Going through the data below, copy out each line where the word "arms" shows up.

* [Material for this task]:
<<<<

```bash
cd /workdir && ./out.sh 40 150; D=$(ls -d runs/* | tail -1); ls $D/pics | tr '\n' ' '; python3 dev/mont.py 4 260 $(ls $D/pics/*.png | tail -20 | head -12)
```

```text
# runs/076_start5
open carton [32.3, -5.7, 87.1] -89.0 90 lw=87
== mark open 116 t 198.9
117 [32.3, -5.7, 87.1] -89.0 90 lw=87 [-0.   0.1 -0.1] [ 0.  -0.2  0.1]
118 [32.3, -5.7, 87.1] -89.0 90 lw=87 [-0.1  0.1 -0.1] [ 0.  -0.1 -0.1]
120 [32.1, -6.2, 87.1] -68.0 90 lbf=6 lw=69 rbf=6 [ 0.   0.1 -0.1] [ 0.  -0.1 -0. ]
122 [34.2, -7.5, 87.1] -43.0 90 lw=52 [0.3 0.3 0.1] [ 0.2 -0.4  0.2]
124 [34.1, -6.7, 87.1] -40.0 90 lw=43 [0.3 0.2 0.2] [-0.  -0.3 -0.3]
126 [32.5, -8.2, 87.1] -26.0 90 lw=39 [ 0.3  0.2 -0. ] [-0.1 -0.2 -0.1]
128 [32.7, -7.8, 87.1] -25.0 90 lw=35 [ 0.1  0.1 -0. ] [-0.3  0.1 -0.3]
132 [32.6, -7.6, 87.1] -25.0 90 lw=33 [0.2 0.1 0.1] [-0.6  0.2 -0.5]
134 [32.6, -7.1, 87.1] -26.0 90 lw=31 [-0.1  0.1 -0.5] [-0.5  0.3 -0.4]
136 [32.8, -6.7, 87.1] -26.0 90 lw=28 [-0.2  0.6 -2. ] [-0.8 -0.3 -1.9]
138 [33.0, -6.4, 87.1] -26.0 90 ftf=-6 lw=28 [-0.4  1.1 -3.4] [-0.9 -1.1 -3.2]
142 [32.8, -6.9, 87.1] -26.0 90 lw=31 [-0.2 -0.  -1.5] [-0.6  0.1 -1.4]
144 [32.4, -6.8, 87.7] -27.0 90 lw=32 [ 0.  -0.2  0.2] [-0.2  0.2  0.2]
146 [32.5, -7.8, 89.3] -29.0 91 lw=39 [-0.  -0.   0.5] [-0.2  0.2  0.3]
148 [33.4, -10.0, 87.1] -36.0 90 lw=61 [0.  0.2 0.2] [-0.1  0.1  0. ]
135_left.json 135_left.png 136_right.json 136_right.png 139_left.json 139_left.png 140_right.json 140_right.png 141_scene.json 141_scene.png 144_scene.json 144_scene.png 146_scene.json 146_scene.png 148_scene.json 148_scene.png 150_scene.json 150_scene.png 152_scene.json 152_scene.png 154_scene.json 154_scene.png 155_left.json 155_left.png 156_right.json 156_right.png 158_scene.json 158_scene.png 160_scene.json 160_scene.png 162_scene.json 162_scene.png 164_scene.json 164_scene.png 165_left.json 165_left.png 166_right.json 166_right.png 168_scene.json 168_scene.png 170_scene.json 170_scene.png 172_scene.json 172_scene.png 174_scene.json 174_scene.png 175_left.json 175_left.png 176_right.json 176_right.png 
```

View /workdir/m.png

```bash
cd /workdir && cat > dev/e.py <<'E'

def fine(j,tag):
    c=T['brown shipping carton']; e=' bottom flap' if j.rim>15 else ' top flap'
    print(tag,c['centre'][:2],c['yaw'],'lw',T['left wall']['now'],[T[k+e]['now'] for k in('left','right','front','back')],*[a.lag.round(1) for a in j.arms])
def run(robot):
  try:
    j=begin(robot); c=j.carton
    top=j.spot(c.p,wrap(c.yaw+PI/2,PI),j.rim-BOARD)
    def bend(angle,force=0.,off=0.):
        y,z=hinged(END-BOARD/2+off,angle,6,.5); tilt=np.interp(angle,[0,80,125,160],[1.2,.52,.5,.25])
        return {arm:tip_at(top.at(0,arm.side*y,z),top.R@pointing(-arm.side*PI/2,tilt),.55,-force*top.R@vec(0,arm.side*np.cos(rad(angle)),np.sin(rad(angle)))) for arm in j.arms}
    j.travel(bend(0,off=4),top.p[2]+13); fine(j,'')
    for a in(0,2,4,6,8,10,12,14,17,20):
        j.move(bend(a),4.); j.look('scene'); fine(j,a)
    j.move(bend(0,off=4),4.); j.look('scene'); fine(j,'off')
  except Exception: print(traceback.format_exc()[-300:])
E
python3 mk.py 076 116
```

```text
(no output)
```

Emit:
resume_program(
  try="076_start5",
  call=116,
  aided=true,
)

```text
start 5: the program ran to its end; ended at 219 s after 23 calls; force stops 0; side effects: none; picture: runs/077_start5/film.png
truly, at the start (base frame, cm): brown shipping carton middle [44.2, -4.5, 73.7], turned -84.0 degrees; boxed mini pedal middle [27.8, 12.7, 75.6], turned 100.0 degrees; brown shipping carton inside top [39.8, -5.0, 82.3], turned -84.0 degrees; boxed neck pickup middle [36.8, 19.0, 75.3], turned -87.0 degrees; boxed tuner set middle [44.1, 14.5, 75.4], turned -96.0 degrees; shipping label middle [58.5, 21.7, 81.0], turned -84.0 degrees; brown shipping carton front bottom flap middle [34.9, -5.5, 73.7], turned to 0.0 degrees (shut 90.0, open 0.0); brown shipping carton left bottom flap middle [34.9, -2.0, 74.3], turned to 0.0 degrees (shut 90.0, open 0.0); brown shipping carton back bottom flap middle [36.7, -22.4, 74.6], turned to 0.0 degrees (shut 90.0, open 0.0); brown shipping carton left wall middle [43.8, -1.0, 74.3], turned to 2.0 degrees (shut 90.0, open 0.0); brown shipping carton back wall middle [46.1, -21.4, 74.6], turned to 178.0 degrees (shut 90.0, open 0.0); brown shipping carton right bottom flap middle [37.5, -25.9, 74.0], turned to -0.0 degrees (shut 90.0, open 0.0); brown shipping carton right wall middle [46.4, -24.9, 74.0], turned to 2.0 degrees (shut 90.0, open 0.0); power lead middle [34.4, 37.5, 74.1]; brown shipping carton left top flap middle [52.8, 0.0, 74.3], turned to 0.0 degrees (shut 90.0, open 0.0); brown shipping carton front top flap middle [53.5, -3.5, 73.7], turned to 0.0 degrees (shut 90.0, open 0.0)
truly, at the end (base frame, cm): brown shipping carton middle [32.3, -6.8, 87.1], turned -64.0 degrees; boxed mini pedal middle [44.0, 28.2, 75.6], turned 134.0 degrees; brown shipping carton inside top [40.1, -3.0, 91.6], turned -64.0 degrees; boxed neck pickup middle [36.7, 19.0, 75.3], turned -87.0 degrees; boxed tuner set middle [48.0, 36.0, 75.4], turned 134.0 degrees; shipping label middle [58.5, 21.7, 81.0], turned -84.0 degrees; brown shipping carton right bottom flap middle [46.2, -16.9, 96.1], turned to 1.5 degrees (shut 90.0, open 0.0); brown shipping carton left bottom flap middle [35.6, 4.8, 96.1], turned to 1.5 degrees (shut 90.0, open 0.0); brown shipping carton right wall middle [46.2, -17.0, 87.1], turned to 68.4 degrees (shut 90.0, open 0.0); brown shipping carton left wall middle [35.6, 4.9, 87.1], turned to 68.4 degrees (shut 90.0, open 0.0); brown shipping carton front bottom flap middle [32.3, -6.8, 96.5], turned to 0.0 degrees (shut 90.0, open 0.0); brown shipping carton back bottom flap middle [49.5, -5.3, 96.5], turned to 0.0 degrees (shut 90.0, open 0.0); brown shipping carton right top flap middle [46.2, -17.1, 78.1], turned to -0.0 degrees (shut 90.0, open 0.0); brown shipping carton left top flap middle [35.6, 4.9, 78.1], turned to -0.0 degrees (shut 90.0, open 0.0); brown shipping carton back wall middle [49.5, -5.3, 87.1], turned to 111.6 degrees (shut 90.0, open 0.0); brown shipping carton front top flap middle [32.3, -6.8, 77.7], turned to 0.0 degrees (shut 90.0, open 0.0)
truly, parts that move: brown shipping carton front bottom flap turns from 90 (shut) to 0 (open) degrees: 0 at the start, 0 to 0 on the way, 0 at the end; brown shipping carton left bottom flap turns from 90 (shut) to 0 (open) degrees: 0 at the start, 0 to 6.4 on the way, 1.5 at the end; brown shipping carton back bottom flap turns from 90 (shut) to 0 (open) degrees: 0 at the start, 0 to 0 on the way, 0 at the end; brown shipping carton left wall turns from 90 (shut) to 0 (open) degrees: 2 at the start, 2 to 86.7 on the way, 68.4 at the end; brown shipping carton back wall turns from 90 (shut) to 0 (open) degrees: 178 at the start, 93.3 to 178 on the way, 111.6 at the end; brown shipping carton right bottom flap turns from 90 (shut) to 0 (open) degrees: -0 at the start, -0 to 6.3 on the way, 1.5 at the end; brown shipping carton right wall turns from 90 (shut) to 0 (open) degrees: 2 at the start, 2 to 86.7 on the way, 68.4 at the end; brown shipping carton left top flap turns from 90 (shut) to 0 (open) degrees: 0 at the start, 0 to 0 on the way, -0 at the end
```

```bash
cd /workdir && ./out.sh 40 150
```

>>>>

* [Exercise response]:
    print(tag,c['centre'][:2],c['yaw'],'lw',T['left wall']['now'],[T[k+e]['now'] for k in('left','right','front','back')],*[a.lag.round(1) for a in j.arms])
        return {arm:tip_at(top.at(0,arm.side*y,z),top.R@pointing(-arm.side*PI/2,tilt),.55,-force*top.R@vec(0,arm.side*np.cos(rad(angle)),np.sin(rad(angle)))) for arm in j.arms}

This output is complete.